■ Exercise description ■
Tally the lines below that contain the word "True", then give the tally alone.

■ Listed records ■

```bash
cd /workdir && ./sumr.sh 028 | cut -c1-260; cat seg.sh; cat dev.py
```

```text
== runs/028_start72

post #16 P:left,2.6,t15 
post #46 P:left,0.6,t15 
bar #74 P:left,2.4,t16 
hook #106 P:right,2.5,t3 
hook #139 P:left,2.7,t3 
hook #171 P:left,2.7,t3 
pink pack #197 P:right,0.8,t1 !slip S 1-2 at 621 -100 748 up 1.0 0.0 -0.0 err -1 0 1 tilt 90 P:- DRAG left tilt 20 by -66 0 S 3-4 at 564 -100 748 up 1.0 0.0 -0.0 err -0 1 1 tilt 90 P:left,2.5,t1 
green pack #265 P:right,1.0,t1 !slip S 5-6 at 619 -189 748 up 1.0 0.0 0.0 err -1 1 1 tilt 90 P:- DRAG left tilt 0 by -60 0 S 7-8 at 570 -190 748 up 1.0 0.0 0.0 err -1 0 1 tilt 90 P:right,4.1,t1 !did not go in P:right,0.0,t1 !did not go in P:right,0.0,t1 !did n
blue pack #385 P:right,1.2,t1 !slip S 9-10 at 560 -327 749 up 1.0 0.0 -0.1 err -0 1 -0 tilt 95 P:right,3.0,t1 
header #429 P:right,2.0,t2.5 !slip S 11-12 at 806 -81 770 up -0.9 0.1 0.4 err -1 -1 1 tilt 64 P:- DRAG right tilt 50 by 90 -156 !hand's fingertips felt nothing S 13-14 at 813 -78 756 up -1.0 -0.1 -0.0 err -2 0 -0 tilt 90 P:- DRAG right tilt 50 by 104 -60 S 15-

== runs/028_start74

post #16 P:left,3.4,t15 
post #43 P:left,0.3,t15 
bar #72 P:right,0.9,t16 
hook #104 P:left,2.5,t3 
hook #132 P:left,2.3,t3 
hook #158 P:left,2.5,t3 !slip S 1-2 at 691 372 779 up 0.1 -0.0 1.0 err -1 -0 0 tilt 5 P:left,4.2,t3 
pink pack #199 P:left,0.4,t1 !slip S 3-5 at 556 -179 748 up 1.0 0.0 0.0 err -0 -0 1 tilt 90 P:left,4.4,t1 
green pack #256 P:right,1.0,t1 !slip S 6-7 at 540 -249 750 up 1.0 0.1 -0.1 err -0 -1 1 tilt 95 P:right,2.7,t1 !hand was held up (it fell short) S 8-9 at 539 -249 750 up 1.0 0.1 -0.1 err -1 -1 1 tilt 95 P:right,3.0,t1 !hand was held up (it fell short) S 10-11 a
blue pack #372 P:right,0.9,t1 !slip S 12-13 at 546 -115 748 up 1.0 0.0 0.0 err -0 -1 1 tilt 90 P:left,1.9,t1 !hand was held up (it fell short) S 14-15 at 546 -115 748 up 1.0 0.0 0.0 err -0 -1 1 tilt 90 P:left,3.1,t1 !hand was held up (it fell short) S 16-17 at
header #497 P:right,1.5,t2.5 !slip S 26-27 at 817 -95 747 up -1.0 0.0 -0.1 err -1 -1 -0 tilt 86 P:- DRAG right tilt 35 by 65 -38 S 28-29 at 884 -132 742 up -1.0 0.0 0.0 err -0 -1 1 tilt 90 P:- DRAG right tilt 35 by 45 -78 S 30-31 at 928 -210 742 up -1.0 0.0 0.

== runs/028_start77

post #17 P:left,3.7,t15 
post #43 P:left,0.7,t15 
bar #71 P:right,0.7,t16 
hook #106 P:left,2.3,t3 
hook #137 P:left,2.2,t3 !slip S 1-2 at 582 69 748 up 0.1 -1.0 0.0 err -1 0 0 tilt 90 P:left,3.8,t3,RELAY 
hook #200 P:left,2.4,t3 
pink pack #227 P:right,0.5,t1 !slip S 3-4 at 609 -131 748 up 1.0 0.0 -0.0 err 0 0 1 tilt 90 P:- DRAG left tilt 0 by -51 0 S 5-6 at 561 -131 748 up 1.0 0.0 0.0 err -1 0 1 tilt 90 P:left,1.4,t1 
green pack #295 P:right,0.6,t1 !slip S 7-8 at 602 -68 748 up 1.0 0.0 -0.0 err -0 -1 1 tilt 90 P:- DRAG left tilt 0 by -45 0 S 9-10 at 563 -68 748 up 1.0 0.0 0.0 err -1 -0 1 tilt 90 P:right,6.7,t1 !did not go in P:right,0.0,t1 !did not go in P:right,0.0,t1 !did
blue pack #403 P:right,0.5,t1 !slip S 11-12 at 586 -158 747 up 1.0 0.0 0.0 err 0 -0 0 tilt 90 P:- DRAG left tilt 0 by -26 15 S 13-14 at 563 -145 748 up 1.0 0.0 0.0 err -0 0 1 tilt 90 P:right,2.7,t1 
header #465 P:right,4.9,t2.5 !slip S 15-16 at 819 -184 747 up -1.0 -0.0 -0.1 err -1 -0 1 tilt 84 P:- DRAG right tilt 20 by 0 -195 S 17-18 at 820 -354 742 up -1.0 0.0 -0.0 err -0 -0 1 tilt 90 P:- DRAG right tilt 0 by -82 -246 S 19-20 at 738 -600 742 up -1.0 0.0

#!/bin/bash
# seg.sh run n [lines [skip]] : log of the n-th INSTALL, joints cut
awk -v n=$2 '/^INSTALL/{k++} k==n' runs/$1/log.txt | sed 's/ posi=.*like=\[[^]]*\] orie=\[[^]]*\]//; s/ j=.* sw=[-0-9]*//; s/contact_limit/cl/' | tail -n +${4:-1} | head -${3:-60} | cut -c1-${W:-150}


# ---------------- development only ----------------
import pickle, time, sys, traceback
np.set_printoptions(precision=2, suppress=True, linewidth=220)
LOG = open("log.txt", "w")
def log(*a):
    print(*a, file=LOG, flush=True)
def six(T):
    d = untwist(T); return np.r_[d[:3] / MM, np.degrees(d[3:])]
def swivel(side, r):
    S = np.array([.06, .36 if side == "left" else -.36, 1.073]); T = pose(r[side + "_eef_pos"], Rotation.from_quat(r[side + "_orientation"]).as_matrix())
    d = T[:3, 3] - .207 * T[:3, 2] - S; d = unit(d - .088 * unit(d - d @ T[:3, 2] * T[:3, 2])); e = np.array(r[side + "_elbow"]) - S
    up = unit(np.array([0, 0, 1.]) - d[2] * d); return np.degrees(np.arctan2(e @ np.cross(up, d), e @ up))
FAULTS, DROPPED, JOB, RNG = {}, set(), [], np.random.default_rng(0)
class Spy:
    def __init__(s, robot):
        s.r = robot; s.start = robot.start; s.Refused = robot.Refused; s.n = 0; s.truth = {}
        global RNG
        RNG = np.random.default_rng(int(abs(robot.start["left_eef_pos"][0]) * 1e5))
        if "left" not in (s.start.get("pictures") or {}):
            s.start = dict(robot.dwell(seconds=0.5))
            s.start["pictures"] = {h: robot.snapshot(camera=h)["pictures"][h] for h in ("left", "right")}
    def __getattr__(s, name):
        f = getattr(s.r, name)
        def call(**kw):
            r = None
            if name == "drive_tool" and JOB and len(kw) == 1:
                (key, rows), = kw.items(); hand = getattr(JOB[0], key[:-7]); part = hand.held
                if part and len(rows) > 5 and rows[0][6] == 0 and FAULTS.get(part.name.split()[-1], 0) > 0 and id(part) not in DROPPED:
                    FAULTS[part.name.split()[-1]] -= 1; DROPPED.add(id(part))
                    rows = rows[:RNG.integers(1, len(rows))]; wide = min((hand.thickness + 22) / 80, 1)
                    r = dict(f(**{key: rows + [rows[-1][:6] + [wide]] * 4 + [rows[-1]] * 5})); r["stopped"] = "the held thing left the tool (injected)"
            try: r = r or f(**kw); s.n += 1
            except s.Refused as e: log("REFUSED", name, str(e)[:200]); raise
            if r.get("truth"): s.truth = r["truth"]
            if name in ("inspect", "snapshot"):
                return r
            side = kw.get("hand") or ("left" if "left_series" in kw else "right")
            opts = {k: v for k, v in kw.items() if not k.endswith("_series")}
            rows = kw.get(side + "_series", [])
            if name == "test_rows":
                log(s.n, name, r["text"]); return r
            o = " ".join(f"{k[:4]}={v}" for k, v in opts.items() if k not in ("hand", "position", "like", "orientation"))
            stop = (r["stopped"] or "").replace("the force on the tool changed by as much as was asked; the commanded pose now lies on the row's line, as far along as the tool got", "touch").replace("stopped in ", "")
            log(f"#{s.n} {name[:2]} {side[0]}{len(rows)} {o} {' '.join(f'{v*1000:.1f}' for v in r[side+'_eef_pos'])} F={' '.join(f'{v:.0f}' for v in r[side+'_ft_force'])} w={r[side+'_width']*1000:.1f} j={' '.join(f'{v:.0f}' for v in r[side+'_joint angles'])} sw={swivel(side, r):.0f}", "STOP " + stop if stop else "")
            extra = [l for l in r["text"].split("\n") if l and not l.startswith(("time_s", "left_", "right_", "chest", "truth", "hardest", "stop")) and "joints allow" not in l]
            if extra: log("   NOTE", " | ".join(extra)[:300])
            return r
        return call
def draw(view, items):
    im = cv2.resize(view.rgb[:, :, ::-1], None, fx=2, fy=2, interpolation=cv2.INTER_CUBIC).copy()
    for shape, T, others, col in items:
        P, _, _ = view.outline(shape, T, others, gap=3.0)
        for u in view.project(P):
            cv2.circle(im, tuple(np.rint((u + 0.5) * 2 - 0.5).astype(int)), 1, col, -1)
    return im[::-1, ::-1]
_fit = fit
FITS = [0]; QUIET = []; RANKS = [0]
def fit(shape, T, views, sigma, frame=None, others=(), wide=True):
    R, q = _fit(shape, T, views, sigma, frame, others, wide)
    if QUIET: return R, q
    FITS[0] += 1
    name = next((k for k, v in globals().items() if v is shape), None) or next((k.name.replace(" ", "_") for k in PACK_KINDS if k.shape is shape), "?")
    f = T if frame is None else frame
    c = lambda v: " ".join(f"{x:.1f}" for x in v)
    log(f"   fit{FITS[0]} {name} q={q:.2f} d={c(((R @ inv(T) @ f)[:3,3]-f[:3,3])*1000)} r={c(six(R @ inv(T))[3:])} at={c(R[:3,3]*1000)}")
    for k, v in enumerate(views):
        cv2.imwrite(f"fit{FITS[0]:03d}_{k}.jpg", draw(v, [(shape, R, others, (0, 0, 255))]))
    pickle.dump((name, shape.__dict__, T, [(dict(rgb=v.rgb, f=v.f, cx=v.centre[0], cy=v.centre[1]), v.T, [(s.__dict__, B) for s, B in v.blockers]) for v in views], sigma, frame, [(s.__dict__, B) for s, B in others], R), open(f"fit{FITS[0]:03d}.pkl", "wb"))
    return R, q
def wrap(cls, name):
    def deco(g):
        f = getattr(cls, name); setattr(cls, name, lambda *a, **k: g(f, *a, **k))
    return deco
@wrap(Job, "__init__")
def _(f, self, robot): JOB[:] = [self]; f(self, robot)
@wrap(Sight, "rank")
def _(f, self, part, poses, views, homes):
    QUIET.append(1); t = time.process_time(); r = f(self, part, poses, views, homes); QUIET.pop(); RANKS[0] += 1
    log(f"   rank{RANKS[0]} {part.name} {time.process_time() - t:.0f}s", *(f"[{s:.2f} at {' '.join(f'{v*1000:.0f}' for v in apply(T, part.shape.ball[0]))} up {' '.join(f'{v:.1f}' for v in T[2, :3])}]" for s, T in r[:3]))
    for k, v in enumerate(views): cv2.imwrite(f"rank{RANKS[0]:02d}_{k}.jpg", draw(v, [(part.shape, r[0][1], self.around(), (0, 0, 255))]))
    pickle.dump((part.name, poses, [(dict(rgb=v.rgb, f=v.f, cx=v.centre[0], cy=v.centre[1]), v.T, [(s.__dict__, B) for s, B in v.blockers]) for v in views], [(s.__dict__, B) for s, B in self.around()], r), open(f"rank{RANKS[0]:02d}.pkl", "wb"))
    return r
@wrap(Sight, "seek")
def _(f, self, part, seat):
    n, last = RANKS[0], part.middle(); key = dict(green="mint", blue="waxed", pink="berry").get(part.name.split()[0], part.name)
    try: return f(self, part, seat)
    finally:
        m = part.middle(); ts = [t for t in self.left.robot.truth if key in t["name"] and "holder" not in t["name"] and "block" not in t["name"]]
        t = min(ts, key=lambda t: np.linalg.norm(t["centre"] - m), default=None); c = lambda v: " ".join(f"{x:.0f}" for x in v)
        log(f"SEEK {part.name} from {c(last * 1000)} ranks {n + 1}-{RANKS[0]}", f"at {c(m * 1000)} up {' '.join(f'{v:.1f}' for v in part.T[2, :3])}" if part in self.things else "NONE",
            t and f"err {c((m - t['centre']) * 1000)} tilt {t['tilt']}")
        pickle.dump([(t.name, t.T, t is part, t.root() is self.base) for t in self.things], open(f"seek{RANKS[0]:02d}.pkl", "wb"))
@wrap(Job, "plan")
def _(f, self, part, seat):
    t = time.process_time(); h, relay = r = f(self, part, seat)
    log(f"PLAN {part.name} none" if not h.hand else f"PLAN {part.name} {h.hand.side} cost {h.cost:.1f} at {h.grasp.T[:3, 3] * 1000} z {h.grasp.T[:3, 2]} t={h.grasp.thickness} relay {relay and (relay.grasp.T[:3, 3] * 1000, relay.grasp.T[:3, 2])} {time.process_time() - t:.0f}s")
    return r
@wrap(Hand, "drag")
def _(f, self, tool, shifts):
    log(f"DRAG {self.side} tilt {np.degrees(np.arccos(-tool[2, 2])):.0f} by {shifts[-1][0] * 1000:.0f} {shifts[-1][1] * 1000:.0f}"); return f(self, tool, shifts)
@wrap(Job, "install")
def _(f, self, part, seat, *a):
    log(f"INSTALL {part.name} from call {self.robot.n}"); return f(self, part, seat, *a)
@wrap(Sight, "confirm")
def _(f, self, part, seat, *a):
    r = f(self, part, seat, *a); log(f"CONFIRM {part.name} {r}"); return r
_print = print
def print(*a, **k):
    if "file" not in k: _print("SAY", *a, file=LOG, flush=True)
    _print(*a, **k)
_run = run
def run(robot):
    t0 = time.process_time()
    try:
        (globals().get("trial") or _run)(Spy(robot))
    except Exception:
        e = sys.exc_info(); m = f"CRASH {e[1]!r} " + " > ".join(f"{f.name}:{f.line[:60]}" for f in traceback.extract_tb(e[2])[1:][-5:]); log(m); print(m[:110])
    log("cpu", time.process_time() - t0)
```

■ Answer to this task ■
4